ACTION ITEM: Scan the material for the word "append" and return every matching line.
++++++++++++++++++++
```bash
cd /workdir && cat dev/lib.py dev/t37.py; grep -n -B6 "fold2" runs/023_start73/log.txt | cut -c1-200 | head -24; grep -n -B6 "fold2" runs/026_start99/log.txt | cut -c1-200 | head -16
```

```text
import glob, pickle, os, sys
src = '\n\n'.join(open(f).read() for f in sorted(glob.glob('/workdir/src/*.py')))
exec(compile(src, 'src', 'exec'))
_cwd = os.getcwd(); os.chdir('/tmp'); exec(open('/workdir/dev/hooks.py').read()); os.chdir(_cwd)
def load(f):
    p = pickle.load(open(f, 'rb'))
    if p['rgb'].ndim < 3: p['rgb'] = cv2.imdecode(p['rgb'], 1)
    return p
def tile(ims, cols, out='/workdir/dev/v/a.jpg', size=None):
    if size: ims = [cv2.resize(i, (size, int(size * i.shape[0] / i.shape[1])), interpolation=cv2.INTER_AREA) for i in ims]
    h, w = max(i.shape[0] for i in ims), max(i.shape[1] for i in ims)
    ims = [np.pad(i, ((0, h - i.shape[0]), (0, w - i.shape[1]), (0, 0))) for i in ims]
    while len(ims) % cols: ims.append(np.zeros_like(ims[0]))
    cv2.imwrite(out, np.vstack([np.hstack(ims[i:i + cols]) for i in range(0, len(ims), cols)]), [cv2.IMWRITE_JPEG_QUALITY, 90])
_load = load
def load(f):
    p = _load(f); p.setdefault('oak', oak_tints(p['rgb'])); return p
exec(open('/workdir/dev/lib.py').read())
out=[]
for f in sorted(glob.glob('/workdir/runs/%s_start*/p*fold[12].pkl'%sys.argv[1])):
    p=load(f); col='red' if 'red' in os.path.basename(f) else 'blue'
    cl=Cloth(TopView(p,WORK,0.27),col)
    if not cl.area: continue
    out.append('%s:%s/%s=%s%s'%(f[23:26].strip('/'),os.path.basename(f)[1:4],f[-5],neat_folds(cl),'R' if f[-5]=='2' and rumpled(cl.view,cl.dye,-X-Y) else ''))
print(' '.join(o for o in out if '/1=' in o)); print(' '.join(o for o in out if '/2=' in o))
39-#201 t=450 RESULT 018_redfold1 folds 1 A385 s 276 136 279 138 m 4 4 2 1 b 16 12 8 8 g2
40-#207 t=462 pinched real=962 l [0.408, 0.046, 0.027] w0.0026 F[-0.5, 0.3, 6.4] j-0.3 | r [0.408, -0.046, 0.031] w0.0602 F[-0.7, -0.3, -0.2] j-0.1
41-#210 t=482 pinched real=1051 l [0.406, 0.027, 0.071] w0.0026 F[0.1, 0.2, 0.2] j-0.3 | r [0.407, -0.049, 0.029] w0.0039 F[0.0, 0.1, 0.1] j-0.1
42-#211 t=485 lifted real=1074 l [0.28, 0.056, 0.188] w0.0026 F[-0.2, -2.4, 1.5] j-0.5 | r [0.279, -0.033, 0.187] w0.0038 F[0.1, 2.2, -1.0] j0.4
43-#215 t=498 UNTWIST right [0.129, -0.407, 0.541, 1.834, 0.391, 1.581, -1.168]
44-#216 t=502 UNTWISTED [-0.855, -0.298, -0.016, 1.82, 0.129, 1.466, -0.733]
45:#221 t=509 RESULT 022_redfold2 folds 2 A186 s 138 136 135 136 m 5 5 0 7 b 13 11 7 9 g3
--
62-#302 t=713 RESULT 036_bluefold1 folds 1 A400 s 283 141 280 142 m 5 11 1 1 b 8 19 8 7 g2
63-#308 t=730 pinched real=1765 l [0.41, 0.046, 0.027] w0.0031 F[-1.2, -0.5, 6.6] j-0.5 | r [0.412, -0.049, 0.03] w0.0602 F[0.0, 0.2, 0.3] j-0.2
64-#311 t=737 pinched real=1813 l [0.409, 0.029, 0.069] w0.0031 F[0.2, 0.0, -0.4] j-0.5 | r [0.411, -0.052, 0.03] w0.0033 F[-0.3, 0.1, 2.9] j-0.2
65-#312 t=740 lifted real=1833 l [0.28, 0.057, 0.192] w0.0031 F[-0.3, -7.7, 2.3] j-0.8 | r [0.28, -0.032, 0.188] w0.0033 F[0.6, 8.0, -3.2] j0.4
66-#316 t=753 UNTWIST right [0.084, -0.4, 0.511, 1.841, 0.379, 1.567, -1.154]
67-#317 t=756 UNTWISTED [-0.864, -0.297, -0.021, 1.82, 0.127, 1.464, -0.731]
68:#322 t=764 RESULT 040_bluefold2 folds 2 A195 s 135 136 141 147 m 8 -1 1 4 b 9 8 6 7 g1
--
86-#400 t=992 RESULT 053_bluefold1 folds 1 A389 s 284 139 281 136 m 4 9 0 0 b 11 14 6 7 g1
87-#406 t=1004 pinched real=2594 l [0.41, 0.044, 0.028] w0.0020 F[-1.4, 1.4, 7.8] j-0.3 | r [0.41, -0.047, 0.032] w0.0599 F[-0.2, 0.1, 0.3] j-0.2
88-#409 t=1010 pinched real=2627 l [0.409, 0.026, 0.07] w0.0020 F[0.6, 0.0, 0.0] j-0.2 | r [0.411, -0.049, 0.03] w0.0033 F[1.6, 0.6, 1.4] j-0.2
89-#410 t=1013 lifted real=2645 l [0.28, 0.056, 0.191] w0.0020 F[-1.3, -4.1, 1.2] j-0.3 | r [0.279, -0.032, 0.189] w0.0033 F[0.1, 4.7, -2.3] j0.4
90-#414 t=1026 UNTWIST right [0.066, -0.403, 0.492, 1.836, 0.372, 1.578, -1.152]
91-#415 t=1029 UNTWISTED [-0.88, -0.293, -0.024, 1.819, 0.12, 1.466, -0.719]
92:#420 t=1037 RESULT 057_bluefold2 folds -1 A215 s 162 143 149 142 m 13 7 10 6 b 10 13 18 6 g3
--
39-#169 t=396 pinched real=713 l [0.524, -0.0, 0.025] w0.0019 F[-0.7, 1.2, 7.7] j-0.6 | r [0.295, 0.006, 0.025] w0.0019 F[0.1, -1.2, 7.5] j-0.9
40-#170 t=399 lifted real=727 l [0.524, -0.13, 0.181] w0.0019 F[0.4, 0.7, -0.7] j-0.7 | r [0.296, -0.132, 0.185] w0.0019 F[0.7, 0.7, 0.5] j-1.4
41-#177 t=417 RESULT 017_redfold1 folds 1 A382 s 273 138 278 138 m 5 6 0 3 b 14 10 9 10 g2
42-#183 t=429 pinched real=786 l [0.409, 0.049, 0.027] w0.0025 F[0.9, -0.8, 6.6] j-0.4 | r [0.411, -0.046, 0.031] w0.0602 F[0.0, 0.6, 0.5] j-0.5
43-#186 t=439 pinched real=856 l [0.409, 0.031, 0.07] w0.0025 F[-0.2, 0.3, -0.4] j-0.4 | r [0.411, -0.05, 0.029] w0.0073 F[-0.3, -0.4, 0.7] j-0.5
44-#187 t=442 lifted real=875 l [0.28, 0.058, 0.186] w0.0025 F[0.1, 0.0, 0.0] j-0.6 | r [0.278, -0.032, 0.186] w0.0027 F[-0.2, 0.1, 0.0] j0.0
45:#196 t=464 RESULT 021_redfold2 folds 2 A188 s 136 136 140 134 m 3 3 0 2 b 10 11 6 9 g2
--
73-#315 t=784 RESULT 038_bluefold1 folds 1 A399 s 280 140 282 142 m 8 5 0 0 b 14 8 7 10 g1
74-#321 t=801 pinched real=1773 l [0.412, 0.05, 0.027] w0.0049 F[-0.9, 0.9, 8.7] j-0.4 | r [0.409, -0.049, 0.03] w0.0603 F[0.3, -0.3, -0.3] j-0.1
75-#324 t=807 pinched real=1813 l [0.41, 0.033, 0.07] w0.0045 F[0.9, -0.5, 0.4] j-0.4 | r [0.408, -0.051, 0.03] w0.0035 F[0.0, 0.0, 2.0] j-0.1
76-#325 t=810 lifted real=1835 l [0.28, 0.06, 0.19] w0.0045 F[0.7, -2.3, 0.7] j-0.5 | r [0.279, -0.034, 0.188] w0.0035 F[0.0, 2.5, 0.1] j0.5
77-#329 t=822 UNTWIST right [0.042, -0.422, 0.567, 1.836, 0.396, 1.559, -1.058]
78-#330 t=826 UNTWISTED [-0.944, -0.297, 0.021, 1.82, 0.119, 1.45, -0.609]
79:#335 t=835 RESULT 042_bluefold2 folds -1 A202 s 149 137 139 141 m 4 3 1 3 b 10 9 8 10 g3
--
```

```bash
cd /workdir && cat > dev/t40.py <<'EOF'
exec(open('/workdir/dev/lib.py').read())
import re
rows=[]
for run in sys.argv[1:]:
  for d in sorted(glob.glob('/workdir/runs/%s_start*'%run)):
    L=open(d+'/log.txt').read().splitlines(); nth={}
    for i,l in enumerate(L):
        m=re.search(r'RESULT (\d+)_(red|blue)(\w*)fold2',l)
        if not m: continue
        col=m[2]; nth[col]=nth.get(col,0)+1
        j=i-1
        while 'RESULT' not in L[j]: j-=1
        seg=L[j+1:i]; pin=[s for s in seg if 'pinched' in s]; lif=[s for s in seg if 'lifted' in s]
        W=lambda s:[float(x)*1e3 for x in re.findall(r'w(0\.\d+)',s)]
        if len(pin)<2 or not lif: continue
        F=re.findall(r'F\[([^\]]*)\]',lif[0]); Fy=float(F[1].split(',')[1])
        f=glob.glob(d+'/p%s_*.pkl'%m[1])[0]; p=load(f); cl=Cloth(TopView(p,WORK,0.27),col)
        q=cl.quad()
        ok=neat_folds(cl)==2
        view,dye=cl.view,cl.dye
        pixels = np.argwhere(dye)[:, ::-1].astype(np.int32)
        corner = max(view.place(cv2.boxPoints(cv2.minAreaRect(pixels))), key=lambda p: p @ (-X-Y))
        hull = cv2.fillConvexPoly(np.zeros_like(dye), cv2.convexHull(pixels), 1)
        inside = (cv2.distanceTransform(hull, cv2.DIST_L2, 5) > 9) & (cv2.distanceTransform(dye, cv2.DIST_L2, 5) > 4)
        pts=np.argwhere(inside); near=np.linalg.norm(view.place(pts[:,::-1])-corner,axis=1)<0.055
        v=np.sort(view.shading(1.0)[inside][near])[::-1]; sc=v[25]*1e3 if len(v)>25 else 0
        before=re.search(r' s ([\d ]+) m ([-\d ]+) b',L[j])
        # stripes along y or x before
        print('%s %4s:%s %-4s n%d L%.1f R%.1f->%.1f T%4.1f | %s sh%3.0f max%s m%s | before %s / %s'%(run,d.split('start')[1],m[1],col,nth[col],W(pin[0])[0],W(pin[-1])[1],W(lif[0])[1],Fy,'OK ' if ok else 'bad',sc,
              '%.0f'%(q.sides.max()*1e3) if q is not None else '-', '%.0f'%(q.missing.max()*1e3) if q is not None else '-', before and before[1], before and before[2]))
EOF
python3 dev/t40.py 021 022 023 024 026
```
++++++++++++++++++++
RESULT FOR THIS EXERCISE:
    while len(ims) % cols: ims.append(np.zeros_like(ims[0]))
    out.append('%s:%s/%s=%s%s'%(f[23:26].strip('/'),os.path.basename(f)[1:4],f[-5],neat_folds(cl),'R' if f[-5]=='2' and rumpled(cl.view,cl.dye,-X-Y) else ''))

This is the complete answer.